Irene Herold is paid $105,140 as the dean of Mason Library at Keene State College in New Hampshire, a small state school with about 5,200 students, roughly a quarter the student population of UH Manoa. So her new UH job will provide her with a $90,000-a-year raise.
Next week, the UH Regents will vote on a proposal to hire Herold as UH Manoa's university librarian, overseeing three libraries, an $15 million annual budget and about 145 faculty and staff.
Herold's proposed annual salary is $195,000 for three years and she'll be granted tenure automatically, under the deal set to go before the regents in a vote March 21.
That's $50,000 higher than the interim UH librarian is being paid now and $52,536 more than the last permanent university librarian was paid before she left UH in December of 2006. The permanent position has been vacant for more than six years.
"I think the salary is out of line," said State Sen. Sam Slom (R-Hawaii Kai, Kahala), a critic of many management and spending decisions by UH administrators. "And it says to me that again the university is not taking seriously the recommendations the legislature made."
After a State Senate inquiry into the UH's failed Stevie Wonder concert last fall, senators recommended various reforms, policy changes and spending cutbacks.
UH Manoa spokeswoman Diane Chang released a written statement that said, "In filling this leadership position, the recommended salary for the university librarian was arrived at after taking into consideration national compensation data for similar positions, and through negotiations with the selectee (Herold), who was highly qualified."
Chang said the university was "unable to provide someone for an on-camera interview today."
Herold's salary will be nearly double that of the highest paid UH senior librarians she oversees. Librarian 5s, the senior category of librarians, range in pay from about $75,000 to $103,000, according to UH records.
One of them, Monica Ghosh, a 22-year veteran of UH's Hamilton Library, said she thought Herold was the best choice out of the two finalists for the position and she has nothing personal against her.
But Ghosh told Hawaii News Now by phone late Friday afternoon, "I'm appalled at the huge discrepancy between faculty and administrators' salaries."
Ghosh said she found out Friday that her request for a $3,000 "special salary adjustment" which she applied for last May had been denied based on "lack of funds." She said other librarians of her rank and experience were making as much as $7,000 more a year than she was and so she applied for a small raise.
"We are in the worst personnel and fiscal situation in the 22 years I've been here," Ghosh said.

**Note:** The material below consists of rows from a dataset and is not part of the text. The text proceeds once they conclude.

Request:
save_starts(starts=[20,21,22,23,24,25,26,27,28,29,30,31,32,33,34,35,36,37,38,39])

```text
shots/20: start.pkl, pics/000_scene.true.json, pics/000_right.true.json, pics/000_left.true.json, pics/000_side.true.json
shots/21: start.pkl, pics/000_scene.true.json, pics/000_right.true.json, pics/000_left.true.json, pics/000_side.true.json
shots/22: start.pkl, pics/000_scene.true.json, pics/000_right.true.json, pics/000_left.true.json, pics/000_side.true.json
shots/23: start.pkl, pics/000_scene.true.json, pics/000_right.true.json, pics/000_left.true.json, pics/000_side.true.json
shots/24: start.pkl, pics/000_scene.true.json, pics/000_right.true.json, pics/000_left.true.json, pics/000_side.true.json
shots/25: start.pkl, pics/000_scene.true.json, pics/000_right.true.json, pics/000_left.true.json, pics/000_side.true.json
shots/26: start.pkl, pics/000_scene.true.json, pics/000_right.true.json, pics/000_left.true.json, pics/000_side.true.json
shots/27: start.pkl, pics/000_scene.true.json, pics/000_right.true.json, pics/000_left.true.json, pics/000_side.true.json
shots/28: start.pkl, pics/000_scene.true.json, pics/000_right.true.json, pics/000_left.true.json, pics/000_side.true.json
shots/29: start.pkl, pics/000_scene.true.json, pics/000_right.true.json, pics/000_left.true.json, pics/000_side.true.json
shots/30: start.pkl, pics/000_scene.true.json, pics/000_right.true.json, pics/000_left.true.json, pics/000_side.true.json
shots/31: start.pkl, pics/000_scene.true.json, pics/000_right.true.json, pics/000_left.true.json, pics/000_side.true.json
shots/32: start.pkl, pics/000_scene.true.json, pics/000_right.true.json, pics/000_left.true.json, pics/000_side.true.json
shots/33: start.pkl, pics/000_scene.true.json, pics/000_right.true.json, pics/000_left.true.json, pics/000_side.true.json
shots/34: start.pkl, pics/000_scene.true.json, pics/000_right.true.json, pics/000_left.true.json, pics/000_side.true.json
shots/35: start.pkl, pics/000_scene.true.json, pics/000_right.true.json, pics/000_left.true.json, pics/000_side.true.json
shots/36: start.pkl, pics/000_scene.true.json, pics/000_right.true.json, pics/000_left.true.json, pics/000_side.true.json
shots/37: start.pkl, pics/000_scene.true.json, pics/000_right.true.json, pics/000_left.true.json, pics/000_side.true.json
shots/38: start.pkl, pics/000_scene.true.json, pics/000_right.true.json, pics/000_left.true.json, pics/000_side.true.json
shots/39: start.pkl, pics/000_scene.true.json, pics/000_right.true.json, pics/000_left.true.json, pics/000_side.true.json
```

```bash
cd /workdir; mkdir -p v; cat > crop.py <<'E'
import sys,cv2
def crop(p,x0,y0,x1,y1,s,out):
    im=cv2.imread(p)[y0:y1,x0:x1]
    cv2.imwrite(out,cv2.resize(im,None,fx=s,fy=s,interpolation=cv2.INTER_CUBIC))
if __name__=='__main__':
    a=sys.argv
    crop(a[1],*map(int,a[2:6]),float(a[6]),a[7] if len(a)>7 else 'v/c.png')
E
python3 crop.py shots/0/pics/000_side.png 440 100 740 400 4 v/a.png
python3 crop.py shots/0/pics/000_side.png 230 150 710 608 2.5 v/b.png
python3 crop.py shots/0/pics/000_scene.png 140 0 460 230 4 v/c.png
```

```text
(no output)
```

She is in the acting head of Hamilton Library's Asian collection, after the man who headed that collection retired at the end of last year. While he made more than $100,000, Ghosh said, she makes "less than $80,000" and is getting a $300-a-month stipend for heading the Asian collection in addition to her regular job which is overseeing the library's Southeast Asian materials.
Kristeen Hanselman, associate executive director of the faculty union UHPA, said, "There's a problem of relative value here," referring to the $195,000 salary proposal.
Hanselman said she's gotten phone calls from several UH librarians who've said, "We're being denied access to our financial well being and basic resources but they offer this kind of salary to our administrator?"
Hanselman said librarians are angered at the proposed high pay for the new librarian, since UH administrators have told rank-and-file librarians there's no money for librarians' merit raises or to buy new materials and supplies.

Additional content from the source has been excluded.